Laura olha por cima do meu ombro, e seus olhos se arregalam. Ela aponta o dedo para trás de mim e sussurra: “Lobo.”
Eu me viro e vejo um enorme lobo cinzento parado a algumas centenas de metros de distância.
Merda, isso não é bom.
Nós duas ficamos completamente paradas. Esperamos que o lobo se vire e vá embora. Mas então ouvimos outro rosnado à nossa direita, e vemos um outro lobo parado ali.
É como se eles estivessem nos cercando.
Quando olho mais de perto, vejo que eles não parecem lobos cinzentos normais.
Eles são maiores. Muito maiores.
Eles quase parecem ter raiva. Seus olhos parecem vermelhos, e baba escorre de suas bocas. Ambos batem os dentes e começam a correr em nossa direção.
Laura agarra a minha mão, e nós saímos correndo. Eu tiro o spray contra animais do bolso da minha jaqueta e o deixo pronto. Quando olho para trás, vejo que eles estão se aproximando rapidamente.
“MAIS RÁPIDO! MAIS RÁPIDO!”, eu grito para Laura enquanto corremos pela floresta.
De repente, aparecem mais lobos na nossa frente. Nós paramos tão rápido que tropeçamos uma na outra e caímos no chão.
Dois dos novos lobos pulam por cima de nós. Eles começam a lutar com os dois lobos que estavam nos perseguindo. Os lobos com raiva não são páreo para os novos. Logo, eles caem mortos em uma poça de sangue no chão.
“Corra, Laura! Corra!”, eu digo enquanto nos levantamos depressa.
Atrás de mim, um lobo tenta morder meu tornozelo. Eu jogo o spray no rosto dele e continuo correndo. Ouço um choro de animal atrás de mim, mas tento me concentrar em seguir a Laura.

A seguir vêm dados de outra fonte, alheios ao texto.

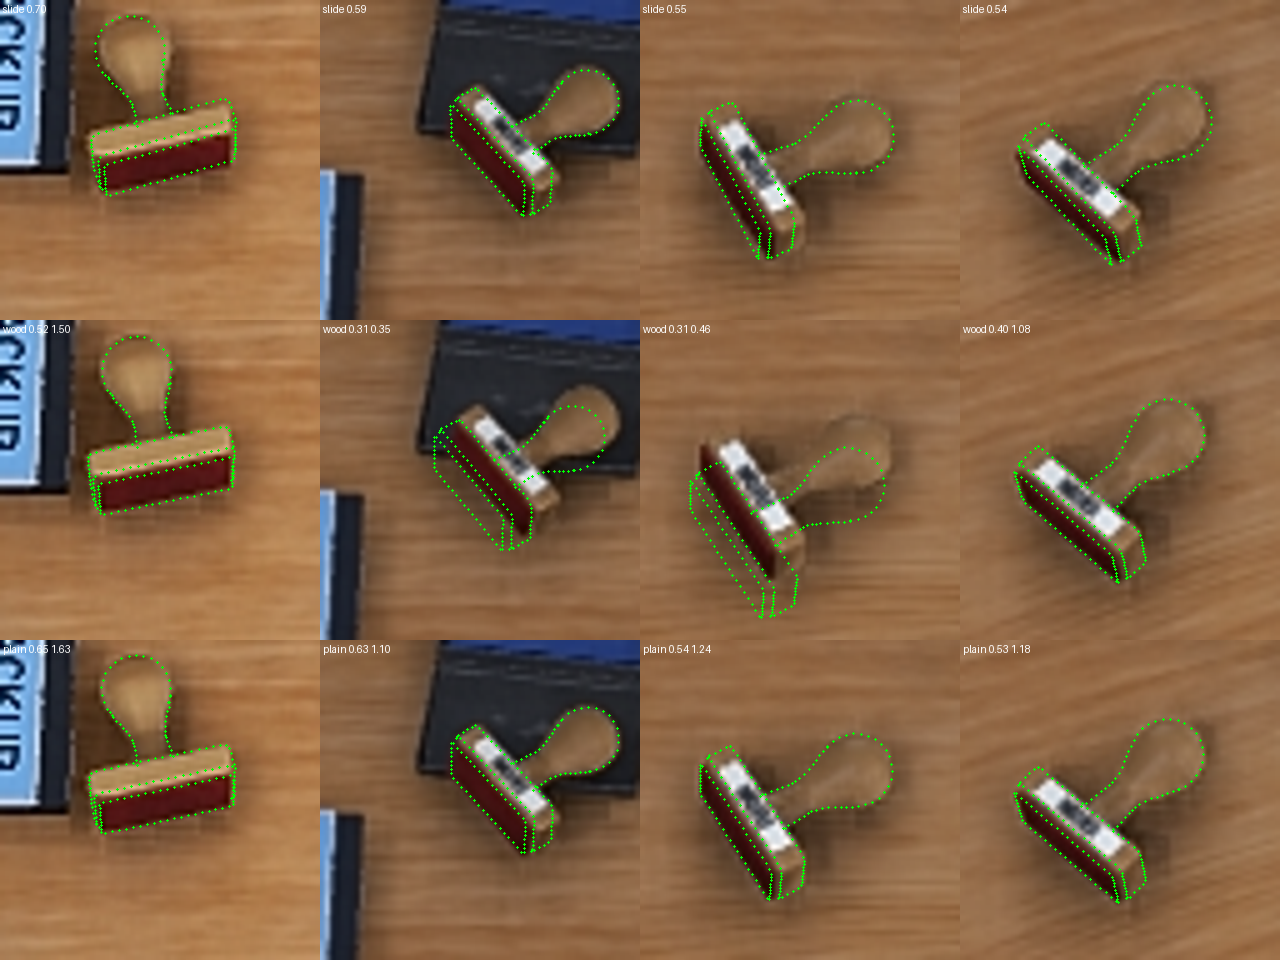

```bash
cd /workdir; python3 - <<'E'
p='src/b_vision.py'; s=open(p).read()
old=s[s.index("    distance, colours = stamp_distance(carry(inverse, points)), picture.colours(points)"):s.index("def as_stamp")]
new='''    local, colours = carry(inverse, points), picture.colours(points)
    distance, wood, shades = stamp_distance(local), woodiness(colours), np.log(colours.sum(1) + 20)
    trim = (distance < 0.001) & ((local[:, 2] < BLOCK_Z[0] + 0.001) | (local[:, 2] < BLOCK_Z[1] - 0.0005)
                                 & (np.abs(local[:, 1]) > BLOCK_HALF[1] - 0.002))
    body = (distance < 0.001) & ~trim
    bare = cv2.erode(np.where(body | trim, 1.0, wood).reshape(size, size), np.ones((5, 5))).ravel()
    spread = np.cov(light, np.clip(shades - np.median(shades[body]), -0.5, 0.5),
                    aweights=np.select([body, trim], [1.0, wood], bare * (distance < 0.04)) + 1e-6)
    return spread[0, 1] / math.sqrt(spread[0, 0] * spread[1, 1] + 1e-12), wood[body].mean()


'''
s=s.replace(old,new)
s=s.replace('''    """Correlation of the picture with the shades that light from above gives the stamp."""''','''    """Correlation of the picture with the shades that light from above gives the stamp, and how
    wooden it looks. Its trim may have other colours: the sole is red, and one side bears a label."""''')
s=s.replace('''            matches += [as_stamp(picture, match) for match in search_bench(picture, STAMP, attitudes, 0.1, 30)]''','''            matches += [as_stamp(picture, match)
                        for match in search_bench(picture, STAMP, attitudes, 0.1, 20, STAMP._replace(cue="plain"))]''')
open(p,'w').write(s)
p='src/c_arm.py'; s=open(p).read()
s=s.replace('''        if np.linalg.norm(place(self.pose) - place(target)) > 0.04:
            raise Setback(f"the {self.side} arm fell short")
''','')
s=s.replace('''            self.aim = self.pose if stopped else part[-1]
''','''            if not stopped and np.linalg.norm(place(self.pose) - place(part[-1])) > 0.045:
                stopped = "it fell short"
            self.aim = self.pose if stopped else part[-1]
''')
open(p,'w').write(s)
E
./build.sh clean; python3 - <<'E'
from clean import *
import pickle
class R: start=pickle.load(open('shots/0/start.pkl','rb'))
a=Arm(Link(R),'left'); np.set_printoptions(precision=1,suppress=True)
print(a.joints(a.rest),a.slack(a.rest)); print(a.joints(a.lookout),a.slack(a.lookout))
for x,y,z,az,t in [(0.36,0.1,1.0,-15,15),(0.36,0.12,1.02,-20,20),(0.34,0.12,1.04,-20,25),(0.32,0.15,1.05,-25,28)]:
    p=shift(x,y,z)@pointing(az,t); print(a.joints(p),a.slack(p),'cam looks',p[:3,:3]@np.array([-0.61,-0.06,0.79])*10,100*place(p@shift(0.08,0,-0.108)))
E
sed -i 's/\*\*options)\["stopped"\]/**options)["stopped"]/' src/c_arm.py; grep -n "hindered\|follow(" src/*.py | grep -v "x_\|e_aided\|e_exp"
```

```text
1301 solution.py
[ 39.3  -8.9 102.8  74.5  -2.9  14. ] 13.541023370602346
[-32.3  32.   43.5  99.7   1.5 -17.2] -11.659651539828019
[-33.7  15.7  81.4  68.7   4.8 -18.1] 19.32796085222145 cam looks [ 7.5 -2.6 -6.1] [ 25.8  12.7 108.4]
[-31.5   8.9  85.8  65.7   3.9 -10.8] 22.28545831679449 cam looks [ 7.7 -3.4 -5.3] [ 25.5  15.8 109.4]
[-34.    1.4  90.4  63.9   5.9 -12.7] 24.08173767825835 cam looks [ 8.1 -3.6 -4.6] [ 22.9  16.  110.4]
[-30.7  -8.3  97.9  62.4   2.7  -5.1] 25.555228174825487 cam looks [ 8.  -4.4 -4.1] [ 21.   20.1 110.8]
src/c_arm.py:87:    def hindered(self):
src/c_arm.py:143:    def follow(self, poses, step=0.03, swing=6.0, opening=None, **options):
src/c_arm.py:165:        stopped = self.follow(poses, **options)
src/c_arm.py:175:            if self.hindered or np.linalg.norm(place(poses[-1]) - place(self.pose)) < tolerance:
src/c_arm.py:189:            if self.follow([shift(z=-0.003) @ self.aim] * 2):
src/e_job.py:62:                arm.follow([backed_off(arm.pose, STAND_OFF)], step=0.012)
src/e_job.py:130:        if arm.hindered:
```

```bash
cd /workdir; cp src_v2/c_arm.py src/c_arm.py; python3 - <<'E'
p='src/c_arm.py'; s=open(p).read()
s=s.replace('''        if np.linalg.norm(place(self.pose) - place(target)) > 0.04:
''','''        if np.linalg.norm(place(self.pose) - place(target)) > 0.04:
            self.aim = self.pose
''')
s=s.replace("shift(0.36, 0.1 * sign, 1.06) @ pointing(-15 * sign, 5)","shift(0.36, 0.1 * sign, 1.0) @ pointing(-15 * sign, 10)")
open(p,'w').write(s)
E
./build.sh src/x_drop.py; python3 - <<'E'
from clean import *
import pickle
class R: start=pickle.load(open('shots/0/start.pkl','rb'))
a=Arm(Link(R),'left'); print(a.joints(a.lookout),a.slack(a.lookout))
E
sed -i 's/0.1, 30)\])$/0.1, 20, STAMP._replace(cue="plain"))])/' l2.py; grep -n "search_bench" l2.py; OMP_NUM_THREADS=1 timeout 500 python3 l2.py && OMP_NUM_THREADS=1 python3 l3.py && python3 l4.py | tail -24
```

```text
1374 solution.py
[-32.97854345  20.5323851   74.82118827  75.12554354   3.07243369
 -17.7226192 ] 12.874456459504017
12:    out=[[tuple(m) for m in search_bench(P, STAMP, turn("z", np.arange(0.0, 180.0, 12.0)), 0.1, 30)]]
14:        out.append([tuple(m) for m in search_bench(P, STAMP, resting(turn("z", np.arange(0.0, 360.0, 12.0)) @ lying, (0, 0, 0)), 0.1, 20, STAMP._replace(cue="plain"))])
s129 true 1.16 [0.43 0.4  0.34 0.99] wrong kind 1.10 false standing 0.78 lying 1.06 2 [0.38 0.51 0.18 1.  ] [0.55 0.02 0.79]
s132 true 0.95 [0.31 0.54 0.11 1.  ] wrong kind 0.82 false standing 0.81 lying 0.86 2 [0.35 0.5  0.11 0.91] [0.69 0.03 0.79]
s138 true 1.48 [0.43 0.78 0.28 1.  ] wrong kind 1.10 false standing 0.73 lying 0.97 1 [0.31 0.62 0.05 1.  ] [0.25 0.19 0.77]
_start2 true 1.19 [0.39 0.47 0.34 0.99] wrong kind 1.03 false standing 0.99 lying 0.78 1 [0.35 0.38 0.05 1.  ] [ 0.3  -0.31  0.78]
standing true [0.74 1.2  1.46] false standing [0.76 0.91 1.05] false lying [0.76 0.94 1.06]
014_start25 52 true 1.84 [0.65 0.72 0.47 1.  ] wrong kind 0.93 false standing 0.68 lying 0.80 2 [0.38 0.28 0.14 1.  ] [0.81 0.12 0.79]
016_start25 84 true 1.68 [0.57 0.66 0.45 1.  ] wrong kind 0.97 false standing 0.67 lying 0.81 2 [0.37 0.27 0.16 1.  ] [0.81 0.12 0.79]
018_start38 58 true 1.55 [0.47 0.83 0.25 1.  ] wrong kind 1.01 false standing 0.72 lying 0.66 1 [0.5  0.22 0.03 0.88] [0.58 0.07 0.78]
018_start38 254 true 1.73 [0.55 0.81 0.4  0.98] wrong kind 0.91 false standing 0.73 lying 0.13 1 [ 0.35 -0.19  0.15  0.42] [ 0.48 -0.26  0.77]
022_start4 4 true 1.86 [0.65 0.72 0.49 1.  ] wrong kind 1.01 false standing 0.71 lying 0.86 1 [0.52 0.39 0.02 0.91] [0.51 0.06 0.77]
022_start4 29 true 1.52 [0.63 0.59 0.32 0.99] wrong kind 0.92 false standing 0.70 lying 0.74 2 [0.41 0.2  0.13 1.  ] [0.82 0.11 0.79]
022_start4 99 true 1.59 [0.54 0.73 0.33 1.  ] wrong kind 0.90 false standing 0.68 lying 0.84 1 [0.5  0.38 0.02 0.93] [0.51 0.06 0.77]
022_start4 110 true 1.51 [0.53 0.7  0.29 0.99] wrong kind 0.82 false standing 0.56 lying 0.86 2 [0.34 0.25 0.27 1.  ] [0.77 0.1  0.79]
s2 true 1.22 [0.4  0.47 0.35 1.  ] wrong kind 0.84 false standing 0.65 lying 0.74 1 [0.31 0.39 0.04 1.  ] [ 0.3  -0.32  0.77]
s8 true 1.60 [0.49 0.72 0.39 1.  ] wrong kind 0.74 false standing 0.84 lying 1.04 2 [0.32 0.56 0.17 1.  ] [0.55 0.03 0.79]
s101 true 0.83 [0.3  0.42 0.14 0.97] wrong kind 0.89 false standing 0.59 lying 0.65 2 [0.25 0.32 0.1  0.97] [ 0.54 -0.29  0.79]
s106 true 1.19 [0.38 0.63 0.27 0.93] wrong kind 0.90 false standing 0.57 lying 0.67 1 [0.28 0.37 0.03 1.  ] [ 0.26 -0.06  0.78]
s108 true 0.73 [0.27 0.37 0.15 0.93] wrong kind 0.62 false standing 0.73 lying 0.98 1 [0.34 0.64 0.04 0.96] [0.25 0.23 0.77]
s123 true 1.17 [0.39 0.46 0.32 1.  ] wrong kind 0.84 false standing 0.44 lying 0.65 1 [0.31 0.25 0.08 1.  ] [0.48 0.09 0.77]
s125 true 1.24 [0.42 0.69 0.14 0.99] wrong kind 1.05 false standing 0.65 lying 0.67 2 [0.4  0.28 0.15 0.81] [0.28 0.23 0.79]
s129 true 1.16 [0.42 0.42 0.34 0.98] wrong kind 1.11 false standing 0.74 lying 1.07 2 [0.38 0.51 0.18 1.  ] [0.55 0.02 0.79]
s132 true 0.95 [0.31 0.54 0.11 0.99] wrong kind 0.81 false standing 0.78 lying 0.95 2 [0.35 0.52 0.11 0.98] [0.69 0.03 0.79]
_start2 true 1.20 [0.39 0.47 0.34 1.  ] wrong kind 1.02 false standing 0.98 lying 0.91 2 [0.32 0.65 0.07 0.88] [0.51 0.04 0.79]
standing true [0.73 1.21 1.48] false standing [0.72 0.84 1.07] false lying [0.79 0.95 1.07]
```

Então, sinto algo espetar o meu pescoço. Eu levo a mão até lá e puxo um pequeno dardo da minha pele.
“Merda”, eu digo, e olho para Laura. Ela olha para mim com os olhos arregalados e a mão no pescoço.
O sedativo age rápido, e eu caio de joelhos. Eu tento engatinhar até Laura, mas meu corpo não obedece mais. Uma mão grande agarra o meu pescoço. Eu olho nos olhos de… um homem nu? O quê?
“Quem é você?”, ele rosna. Depois, ele me cheira e diz: “Você é humana.”
Ele olha para trás por cima do ombro. Essa é a última coisa que eu vejo antes de a escuridão tomar conta.